Selain itu, tim kuasa hukum juga mengungkap adanya dugaan permintaan sejumlah uang oleh oknum penyidik kepada korban dengan dalih untuk mempercepat proses penangkapan pelaku.
Menurut keterangan yang disampaikan klien mereka, awalnya korban menolak permintaan tersebut. Namun karena merasa keselamatan dirinya dan keluarganya terancam, korban akhirnya menyerahkan sejumlah uang kepada seorang penyidik berinisial Bripka SR.
“Klien kami menyampaikan bahwa uang tersebut diminta dengan alasan untuk mempercepat penerbitan surat perintah penangkapan dan surat perintah penahanan, yang menurut keterangan klien akan diberikan kepada Kapolsek dan Kanit Reskrim,” ungkap Dongan.
Saat ini, laporan resmi terkait dugaan pelanggaran etik dan profesionalisme tersebut telah disampaikan ke Bidang Propam Polda Sumut.

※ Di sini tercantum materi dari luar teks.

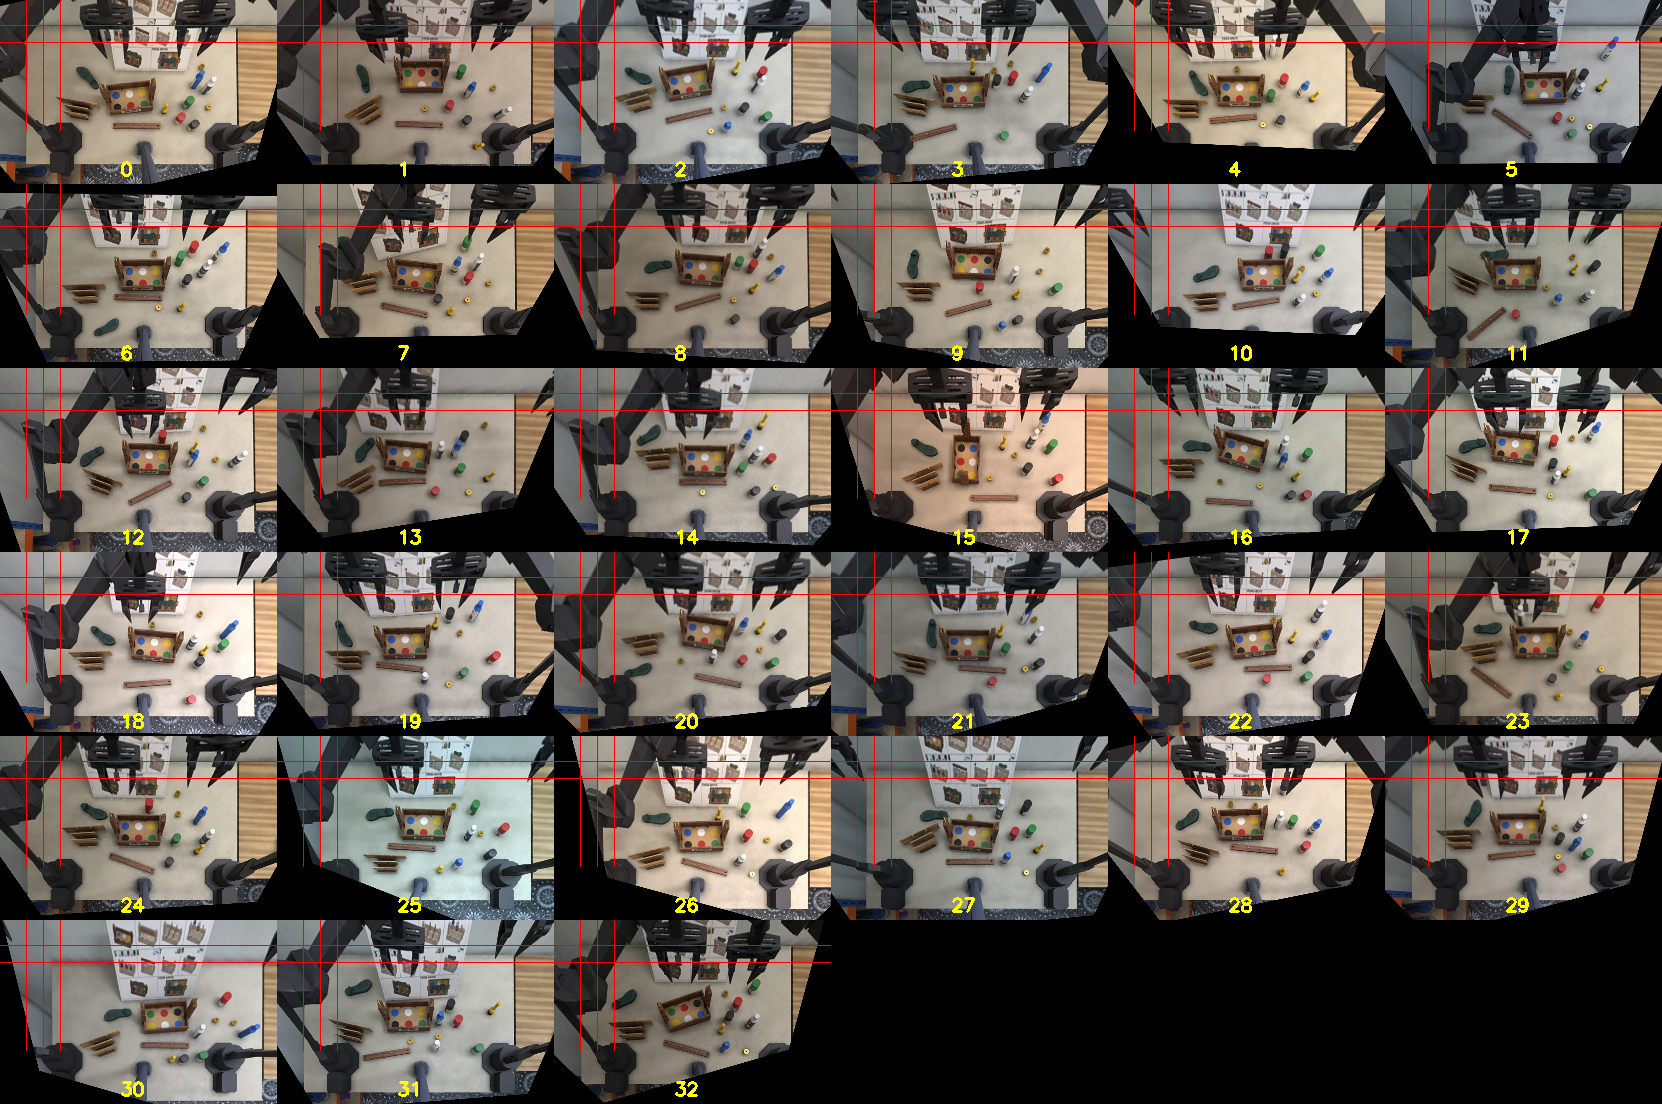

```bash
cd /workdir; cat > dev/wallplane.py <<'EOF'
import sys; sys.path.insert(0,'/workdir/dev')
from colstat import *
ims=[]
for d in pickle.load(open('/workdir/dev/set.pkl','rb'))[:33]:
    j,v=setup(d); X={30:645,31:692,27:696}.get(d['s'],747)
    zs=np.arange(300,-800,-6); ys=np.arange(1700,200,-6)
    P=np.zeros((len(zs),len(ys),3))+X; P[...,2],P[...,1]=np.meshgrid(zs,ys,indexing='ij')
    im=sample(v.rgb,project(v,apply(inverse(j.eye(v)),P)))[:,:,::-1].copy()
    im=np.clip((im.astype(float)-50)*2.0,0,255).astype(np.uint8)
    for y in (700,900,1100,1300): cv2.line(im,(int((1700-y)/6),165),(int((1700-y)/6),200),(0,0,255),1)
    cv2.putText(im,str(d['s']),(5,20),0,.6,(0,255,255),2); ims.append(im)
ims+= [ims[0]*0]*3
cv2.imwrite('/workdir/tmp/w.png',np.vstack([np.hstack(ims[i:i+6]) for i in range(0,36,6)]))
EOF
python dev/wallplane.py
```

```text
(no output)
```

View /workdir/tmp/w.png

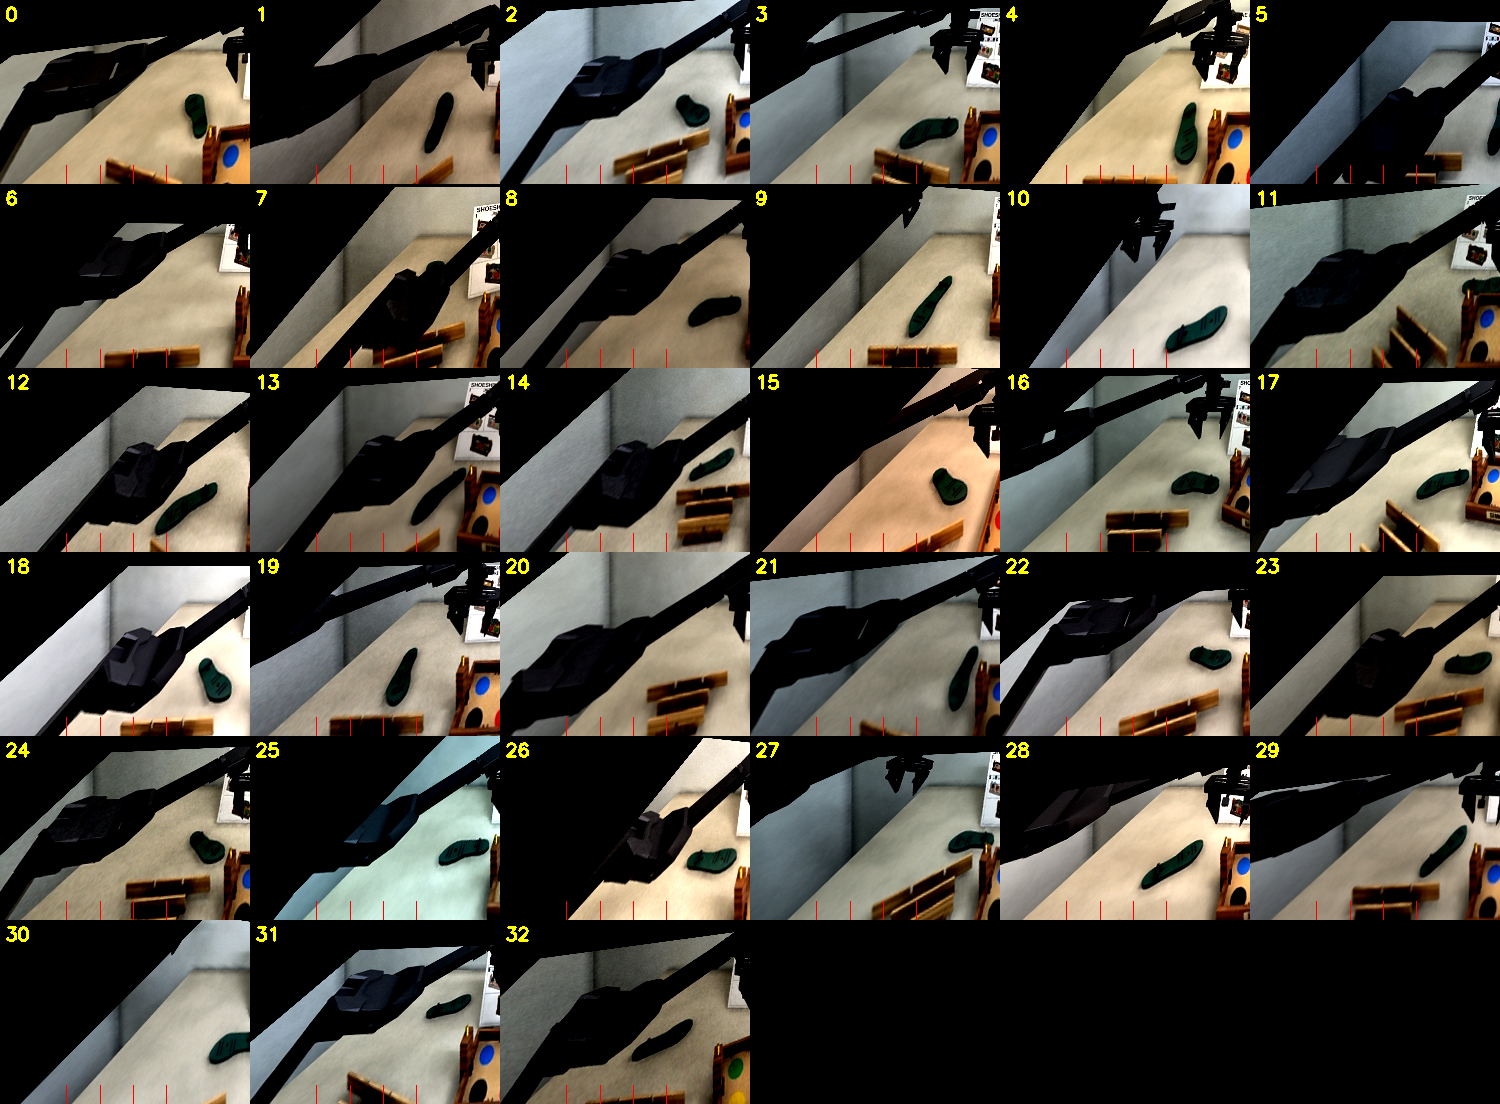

Tim Penasihat Hukum juga berencana melaporkan perkara tersebut kepada Komisi Kepolisian Nasional (Kompolnas) agar mendapatkan perhatian dan pengawasan lebih lanjut.
“Kami berharap Kompolnas sebagai lembaga independen pengawas Polri dapat memberikan atensi terhadap laporan ini. Langkah yang kami tempuh bukan untuk menjatuhkan institusi Polri, melainkan sebagai bentuk kepedulian dan kecintaan kami terhadap institusi agar kepercayaan masyarakat tetap terjaga,” katanya.
Dongan menegaskan, pihaknya meminta dilakukan evaluasi menyeluruh terhadap penanganan perkara tersebut, termasuk pencopotan Kapolsek Medan Baru dan Kanit Reskrim dari jabatannya apabila terbukti melakukan pelanggaran yang mencoreng nama baik institusi Polri.
“Kami ingin memastikan kejadian serupa tidak terulang kembali. Penegakan hukum harus berjalan secara profesional, transparan, dan berkeadilan bagi seluruh masyarakat,” pungkasnya.(red)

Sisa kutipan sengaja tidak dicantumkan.